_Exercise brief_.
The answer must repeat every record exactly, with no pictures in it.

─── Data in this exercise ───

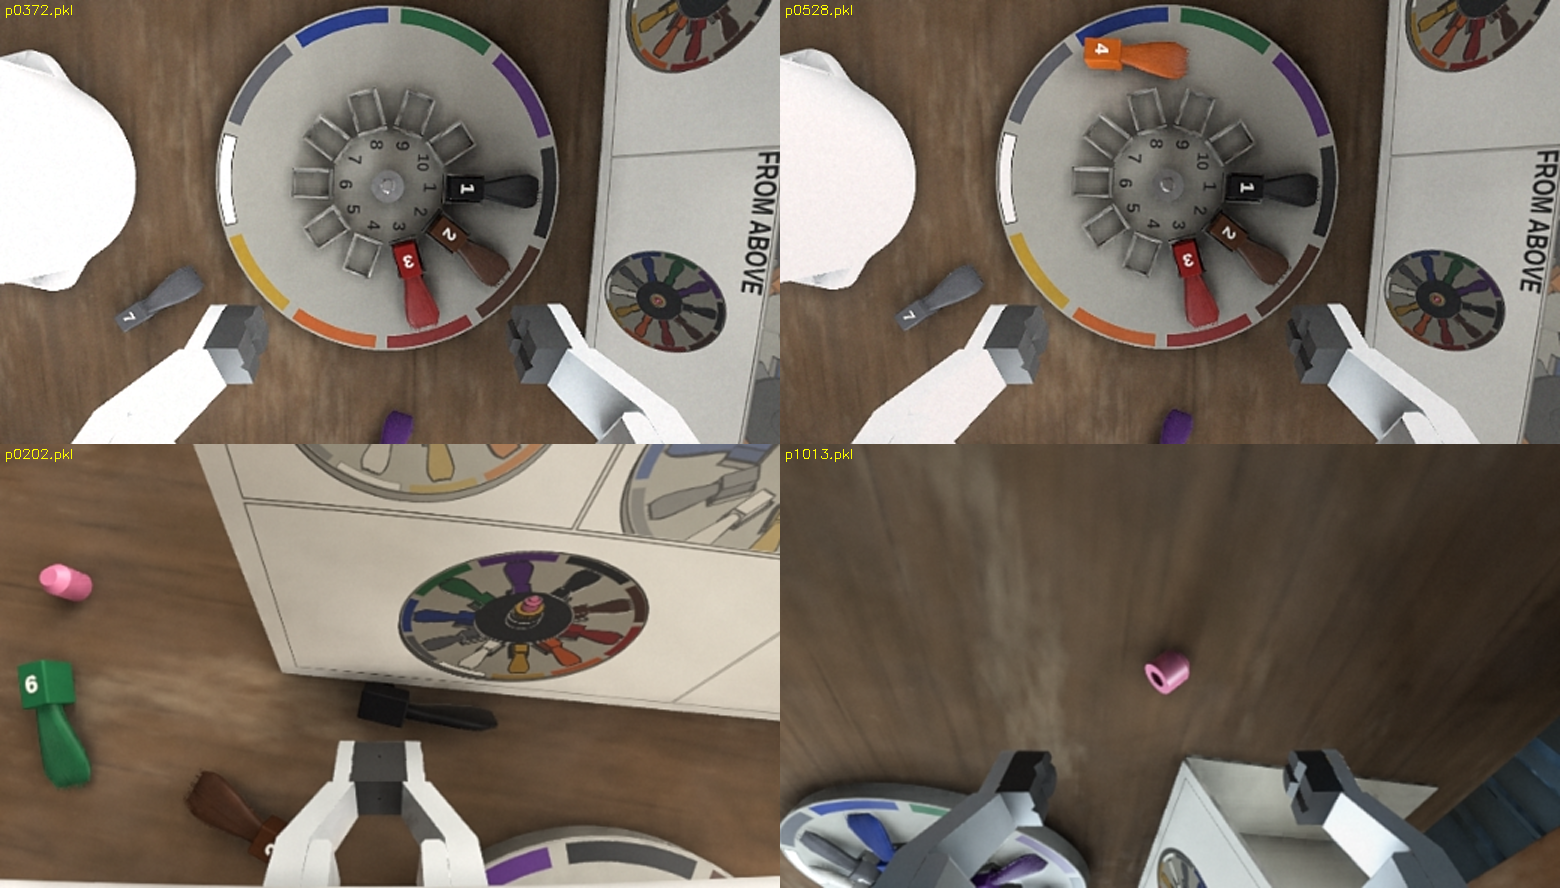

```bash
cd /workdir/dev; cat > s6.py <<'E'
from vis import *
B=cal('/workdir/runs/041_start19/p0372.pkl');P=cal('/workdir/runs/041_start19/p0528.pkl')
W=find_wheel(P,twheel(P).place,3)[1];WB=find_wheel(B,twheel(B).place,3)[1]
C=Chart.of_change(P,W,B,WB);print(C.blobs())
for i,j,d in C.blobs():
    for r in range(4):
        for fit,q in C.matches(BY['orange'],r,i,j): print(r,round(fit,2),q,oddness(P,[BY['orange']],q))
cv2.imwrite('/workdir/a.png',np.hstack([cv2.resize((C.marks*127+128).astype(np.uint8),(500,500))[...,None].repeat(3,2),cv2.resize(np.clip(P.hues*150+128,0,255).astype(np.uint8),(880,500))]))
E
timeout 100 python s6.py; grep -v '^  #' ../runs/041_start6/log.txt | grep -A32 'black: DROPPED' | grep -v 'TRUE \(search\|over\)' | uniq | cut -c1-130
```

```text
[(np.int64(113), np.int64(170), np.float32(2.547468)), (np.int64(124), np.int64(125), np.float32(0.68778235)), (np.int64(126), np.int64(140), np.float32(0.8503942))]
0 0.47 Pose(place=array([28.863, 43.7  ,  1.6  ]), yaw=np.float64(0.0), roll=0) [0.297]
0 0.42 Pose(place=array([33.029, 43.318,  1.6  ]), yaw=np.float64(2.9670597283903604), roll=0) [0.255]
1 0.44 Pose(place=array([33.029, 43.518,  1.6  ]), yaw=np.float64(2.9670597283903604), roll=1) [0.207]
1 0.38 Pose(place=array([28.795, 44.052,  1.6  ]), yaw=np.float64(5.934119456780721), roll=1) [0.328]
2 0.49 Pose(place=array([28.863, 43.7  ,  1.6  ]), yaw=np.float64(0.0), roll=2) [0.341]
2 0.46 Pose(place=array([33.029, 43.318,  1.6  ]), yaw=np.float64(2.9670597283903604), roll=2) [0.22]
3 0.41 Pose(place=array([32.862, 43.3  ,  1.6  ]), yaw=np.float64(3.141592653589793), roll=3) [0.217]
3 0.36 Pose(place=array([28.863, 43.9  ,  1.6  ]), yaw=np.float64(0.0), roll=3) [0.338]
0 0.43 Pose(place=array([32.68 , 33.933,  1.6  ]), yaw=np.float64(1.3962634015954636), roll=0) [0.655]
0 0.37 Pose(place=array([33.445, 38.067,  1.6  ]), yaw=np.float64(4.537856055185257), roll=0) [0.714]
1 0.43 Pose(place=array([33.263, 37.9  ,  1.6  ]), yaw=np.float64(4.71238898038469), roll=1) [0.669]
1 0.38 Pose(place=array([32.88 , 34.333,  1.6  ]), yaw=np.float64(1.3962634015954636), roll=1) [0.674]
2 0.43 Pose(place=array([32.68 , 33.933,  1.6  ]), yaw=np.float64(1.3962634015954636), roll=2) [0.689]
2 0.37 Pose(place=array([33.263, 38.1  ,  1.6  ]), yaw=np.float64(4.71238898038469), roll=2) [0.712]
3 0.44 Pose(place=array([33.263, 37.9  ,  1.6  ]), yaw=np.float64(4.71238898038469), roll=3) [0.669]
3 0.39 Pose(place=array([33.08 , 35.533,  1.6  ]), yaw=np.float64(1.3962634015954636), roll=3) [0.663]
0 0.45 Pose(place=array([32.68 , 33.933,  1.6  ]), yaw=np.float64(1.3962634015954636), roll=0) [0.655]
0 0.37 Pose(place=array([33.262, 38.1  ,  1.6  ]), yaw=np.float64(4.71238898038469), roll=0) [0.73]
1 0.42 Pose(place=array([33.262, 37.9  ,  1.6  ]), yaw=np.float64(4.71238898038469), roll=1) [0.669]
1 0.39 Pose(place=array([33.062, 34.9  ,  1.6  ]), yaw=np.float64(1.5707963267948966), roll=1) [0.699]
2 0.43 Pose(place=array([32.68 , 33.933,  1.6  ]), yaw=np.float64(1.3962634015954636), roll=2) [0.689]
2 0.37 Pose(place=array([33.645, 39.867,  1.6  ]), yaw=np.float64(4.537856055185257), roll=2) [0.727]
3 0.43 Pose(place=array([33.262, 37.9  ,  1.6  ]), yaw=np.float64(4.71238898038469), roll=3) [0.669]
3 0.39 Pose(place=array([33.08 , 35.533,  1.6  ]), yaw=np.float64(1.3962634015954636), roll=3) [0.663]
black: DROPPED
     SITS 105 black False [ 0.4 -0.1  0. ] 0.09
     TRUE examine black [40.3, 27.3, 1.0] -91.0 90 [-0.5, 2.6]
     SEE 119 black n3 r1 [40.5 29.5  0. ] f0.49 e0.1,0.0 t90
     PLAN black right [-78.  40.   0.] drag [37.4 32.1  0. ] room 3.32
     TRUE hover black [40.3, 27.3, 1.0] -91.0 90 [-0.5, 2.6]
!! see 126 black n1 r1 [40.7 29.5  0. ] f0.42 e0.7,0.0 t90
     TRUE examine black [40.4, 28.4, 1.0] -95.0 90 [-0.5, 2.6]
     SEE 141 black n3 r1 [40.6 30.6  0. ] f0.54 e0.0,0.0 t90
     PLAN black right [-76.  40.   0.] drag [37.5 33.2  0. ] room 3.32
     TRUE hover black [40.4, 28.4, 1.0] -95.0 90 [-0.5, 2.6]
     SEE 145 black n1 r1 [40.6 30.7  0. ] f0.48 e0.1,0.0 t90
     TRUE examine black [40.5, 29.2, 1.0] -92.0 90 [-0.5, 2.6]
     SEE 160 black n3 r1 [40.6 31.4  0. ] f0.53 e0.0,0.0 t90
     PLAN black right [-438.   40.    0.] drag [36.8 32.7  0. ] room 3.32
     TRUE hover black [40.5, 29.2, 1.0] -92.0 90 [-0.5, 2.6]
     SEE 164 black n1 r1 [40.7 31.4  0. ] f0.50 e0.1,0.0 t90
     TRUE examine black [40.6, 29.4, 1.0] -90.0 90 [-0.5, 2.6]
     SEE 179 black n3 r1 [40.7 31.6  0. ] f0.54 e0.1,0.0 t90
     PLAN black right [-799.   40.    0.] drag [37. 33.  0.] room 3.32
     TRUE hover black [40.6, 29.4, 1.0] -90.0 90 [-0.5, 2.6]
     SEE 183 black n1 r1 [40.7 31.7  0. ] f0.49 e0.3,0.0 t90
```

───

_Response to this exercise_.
```bash
cd /workdir/dev; cat > s6.py <<'E'
from vis import *
B=cal('/workdir/runs/041_start19/p0372.pkl');P=cal('/workdir/runs/041_start19/p0528.pkl')
W=find_wheel(P,twheel(P).place,3)[1];WB=find_wheel(B,twheel(B).place,3)[1]
C=Chart.of_change(P,W,B,WB);print(C.blobs())
for i,j,d in C.blobs():
    for r in range(4):
        for fit,q in C.matches(BY['orange'],r,i,j): print(r,round(fit,2),q,oddness(P,[BY['orange']],q))
cv2.imwrite('/workdir/a.png',np.hstack([cv2.resize((C.marks*127+128).astype(np.uint8),(500,500))[...,None].repeat(3,2),cv2.resize(np.clip(P.hues*150+128,0,255).astype(np.uint8),(880,500))]))
E
timeout 100 python s6.py; grep -v '^  #' ../runs/041_start6/log.txt | grep -A32 'black: DROPPED' | grep -v 'TRUE \(search\|over\)' | uniq | cut -c1-130
```

```text
[(np.int64(113), np.int64(170), np.float32(2.547468)), (np.int64(124), np.int64(125), np.float32(0.68778235)), (np.int64(126), np.int64(140), np.float32(0.8503942))]
0 0.47 Pose(place=array([28.863, 43.7  ,  1.6  ]), yaw=np.float64(0.0), roll=0) [0.297]
0 0.42 Pose(place=array([33.029, 43.318,  1.6  ]), yaw=np.float64(2.9670597283903604), roll=0) [0.255]
1 0.44 Pose(place=array([33.029, 43.518,  1.6  ]), yaw=np.float64(2.9670597283903604), roll=1) [0.207]
1 0.38 Pose(place=array([28.795, 44.052,  1.6  ]), yaw=np.float64(5.934119456780721), roll=1) [0.328]
2 0.49 Pose(place=array([28.863, 43.7  ,  1.6  ]), yaw=np.float64(0.0), roll=2) [0.341]
2 0.46 Pose(place=array([33.029, 43.318,  1.6  ]), yaw=np.float64(2.9670597283903604), roll=2) [0.22]
3 0.41 Pose(place=array([32.862, 43.3  ,  1.6  ]), yaw=np.float64(3.141592653589793), roll=3) [0.217]
3 0.36 Pose(place=array([28.863, 43.9  ,  1.6  ]), yaw=np.float64(0.0), roll=3) [0.338]
0 0.43 Pose(place=array([32.68 , 33.933,  1.6  ]), yaw=np.float64(1.3962634015954636), roll=0) [0.655]
0 0.37 Pose(place=array([33.445, 38.067,  1.6  ]), yaw=np.float64(4.537856055185257), roll=0) [0.714]
1 0.43 Pose(place=array([33.263, 37.9  ,  1.6  ]), yaw=np.float64(4.71238898038469), roll=1) [0.669]
1 0.38 Pose(place=array([32.88 , 34.333,  1.6  ]), yaw=np.float64(1.3962634015954636), roll=1) [0.674]
2 0.43 Pose(place=array([32.68 , 33.933,  1.6  ]), yaw=np.float64(1.3962634015954636), roll=2) [0.689]
2 0.37 Pose(place=array([33.263, 38.1  ,  1.6  ]), yaw=np.float64(4.71238898038469), roll=2) [0.712]
3 0.44 Pose(place=array([33.263, 37.9  ,  1.6  ]), yaw=np.float64(4.71238898038469), roll=3) [0.669]
3 0.39 Pose(place=array([33.08 , 35.533,  1.6  ]), yaw=np.float64(1.3962634015954636), roll=3) [0.663]
0 0.45 Pose(place=array([32.68 , 33.933,  1.6  ]), yaw=np.float64(1.3962634015954636), roll=0) [0.655]
0 0.37 Pose(place=array([33.262, 38.1  ,  1.6  ]), yaw=np.float64(4.71238898038469), roll=0) [0.73]
1 0.42 Pose(place=array([33.262, 37.9  ,  1.6  ]), yaw=np.float64(4.71238898038469), roll=1) [0.669]
1 0.39 Pose(place=array([33.062, 34.9  ,  1.6  ]), yaw=np.float64(1.5707963267948966), roll=1) [0.699]
2 0.43 Pose(place=array([32.68 , 33.933,  1.6  ]), yaw=np.float64(1.3962634015954636), roll=2) [0.689]
2 0.37 Pose(place=array([33.645, 39.867,  1.6  ]), yaw=np.float64(4.537856055185257), roll=2) [0.727]
3 0.43 Pose(place=array([33.262, 37.9  ,  1.6  ]), yaw=np.float64(4.71238898038469), roll=3) [0.669]
3 0.39 Pose(place=array([33.08 , 35.533,  1.6  ]), yaw=np.float64(1.3962634015954636), roll=3) [0.663]
black: DROPPED
     SITS 105 black False [ 0.4 -0.1  0. ] 0.09
     TRUE examine black [40.3, 27.3, 1.0] -91.0 90 [-0.5, 2.6]
     SEE 119 black n3 r1 [40.5 29.5  0. ] f0.49 e0.1,0.0 t90
     PLAN black right [-78.  40.   0.] drag [37.4 32.1  0. ] room 3.32
     TRUE hover black [40.3, 27.3, 1.0] -91.0 90 [-0.5, 2.6]
!! see 126 black n1 r1 [40.7 29.5  0. ] f0.42 e0.7,0.0 t90
     TRUE examine black [40.4, 28.4, 1.0] -95.0 90 [-0.5, 2.6]
     SEE 141 black n3 r1 [40.6 30.6  0. ] f0.54 e0.0,0.0 t90
     PLAN black right [-76.  40.   0.] drag [37.5 33.2  0. ] room 3.32
     TRUE hover black [40.4, 28.4, 1.0] -95.0 90 [-0.5, 2.6]
     SEE 145 black n1 r1 [40.6 30.7  0. ] f0.48 e0.1,0.0 t90
     TRUE examine black [40.5, 29.2, 1.0] -92.0 90 [-0.5, 2.6]
     SEE 160 black n3 r1 [40.6 31.4  0. ] f0.53 e0.0,0.0 t90
     PLAN black right [-438.   40.    0.] drag [36.8 32.7  0. ] room 3.32
     TRUE hover black [40.5, 29.2, 1.0] -92.0 90 [-0.5, 2.6]
     SEE 164 black n1 r1 [40.7 31.4  0. ] f0.50 e0.1,0.0 t90
     TRUE examine black [40.6, 29.4, 1.0] -90.0 90 [-0.5, 2.6]
     SEE 179 black n3 r1 [40.7 31.6  0. ] f0.54 e0.1,0.0 t90
     PLAN black right [-799.   40.    0.] drag [37. 33.  0.] room 3.32
     TRUE hover black [40.6, 29.4, 1.0] -90.0 90 [-0.5, 2.6]
     SEE 183 black n1 r1 [40.7 31.7  0. ] f0.49 e0.3,0.0 t90
```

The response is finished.